Years later, the doctor saw my mom at a fundraiser, and said something kind about me and added that he related to her as a parent, because he had a daughter, too. His daughter was just two. Tenderness is tenderness. Confusion is confusion. While I did tell my mom, and while she paid attention, and listened, and found me a therapist that summer after my abortion and graduation and before college, I didn’t move much beyond being overwhelmed.

Except, I experienced the depth of this trite-sounding phrase: the personal is political.

Lots happened in the years between seventeen and twenty-four, and one of them was I learned to live by that phrase. So, by twenty-four, my two jobs were political activist and abortion counselor.

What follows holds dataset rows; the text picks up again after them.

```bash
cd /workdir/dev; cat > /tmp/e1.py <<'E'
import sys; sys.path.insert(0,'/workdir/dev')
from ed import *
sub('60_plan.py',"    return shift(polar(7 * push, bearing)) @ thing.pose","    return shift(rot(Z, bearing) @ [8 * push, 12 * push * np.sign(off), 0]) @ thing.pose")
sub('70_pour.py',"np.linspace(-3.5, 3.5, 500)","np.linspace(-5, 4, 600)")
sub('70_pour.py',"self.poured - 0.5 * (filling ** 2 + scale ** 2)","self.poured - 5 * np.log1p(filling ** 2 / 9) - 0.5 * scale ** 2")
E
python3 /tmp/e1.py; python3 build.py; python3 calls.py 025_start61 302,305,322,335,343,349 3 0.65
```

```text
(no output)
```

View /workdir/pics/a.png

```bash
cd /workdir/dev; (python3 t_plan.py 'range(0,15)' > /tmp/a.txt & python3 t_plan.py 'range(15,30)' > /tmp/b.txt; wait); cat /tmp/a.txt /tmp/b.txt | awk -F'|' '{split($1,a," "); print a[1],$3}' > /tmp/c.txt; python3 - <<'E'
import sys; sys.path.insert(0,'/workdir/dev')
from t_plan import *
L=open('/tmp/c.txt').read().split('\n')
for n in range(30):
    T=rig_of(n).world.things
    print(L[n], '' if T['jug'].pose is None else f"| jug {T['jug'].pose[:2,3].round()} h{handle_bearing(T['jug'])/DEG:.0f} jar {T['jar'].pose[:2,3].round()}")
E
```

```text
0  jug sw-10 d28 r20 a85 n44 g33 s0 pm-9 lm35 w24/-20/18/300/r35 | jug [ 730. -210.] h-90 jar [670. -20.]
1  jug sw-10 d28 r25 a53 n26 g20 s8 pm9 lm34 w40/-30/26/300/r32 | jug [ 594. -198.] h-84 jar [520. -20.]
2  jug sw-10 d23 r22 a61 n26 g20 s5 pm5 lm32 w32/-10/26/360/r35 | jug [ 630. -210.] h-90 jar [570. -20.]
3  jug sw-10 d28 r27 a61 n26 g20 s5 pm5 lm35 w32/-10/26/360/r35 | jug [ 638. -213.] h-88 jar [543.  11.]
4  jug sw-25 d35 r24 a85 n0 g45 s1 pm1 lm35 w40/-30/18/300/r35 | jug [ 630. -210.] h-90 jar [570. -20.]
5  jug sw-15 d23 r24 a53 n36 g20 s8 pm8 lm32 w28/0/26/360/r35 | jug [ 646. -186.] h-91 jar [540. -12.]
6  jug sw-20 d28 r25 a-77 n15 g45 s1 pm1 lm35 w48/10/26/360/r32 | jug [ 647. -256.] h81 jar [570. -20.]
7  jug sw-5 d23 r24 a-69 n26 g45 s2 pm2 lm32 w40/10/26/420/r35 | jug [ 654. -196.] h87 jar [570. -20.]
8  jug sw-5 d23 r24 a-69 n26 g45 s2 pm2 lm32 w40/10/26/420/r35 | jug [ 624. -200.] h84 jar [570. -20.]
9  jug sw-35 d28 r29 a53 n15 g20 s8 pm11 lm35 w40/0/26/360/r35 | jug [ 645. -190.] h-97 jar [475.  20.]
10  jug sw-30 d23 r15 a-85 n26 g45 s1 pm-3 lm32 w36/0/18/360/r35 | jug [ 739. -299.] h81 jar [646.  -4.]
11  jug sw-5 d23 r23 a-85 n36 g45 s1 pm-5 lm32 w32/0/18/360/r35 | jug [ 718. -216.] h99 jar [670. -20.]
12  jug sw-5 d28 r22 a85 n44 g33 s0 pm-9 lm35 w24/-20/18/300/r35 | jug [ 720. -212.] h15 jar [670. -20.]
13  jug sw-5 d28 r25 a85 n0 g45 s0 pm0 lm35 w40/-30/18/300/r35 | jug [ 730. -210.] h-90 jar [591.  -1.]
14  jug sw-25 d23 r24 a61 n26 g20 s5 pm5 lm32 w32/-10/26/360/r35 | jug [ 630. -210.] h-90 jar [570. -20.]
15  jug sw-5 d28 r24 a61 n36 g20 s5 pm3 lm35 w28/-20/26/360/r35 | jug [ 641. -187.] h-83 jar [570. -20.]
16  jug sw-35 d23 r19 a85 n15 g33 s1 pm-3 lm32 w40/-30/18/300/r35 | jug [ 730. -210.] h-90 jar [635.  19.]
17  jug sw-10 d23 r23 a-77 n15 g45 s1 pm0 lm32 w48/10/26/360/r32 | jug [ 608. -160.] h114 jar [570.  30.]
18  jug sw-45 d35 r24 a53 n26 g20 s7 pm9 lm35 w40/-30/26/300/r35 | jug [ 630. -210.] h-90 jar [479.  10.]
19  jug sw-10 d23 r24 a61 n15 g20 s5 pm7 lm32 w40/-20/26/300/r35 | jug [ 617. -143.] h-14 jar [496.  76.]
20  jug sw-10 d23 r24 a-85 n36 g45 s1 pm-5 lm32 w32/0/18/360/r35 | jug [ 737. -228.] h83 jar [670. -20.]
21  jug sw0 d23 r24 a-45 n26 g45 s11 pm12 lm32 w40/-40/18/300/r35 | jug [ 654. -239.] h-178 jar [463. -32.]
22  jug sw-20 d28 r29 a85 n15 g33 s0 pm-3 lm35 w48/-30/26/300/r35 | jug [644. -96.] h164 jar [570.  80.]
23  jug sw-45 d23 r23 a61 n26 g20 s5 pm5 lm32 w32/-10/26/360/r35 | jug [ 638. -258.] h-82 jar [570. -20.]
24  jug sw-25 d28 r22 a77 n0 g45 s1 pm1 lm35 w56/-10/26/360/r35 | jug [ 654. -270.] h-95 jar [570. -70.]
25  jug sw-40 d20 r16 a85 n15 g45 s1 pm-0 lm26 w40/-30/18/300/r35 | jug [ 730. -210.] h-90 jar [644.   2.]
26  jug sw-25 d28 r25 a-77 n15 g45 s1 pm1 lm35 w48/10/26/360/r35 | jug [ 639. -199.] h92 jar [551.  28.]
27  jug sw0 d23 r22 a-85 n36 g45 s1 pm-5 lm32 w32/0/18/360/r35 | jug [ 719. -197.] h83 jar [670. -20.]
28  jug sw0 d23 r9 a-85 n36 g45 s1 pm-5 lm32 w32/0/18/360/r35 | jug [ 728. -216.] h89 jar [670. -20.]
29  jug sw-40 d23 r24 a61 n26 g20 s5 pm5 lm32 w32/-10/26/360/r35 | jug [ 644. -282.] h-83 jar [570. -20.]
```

My mother, meantime, had become the director of CHOICE. That’s why she’d gotten the call about Oprah, and that’s how I found myself in the back of a limo across from a very teary daughter and mother, who’d sued Planned Parenthood over the daughter’s abortion, which she’d crossed state lines to obtain lest she have to tell her mother, who would certainly have stopped her.

In the limo, I sat next to a leader of the National Right to Life Committee. She was tall, and coiffed, and as put together in her pastel pink suit as I was a free-flowing hippie. “I feel sorry for you,” she told me as we rode from hotel to television studio early that morning. My mom was flying in, with none other than the head of NARAL. “The audience is going to be against you,” she said. And then she smiled.

I was amazed, really, that this powerful lady would bother trying to intimidate me. I looked… seventeen. She had no idea I was a young professional in the field. I might have grieved many things between being seventeen and that morning, but killing a baby wasn’t one of them. I said nothing in response. I just thought some curse words and made mental notes.

I was determined to represent teenaged women I’d met, whose shame about being sexually active got in the way of their obtaining contraception. It was especially hard when their families thought premarital sex and birth control—and abortion—were sins. By the time those young women found their way into my office, they’d racked up sins to hide from their families. Silence was stigmatizing, shameful. Many tears fell. These young women were often scared and lonely.

I believed that by breaking silences the personal became political. That belief landed me under hot, blinding lights, subjected me to name-calling, and ensured “everyone” would know, post-Oprah, about my abortion. It was such an easy choice to sit there and play seventeen and discover that, at least during a contentious taping, Oprah wasn’t terribly warm or friendly. She swooped in, shook our hands, filmed, and disappeared.

The next day, a teenager, accompanied by her very supportive parents, came to my office. They recognized me. “You got through this,” my client said. “It was okay for you.” I nodded. We all had tears in our eyes.

Somewhere in my idealistic, sincere twenty-four year old heart I trusted that our encounter post-Oprah represented progress, justification that breaking silences worked. We just had to keep telling, keep talking. We know that’s not exactly what happened. My hair is shoulder-length now, mostly grey, and still pretty thick. I am not overwhelmed by it any longer. I don’t break every one of my silences either. Still, I see, as I learned for sure the day after Oprah, that our stories do matter. They make issues real. We are not theoretical, after all. When I first told my story, I felt brave. I knew I’d done something important. Now, this story is easy to tell, and I wish it could have become obsolete. It hasn’t. So, I tell it again. Although it won’t change everything, I have to keep telling it anyway.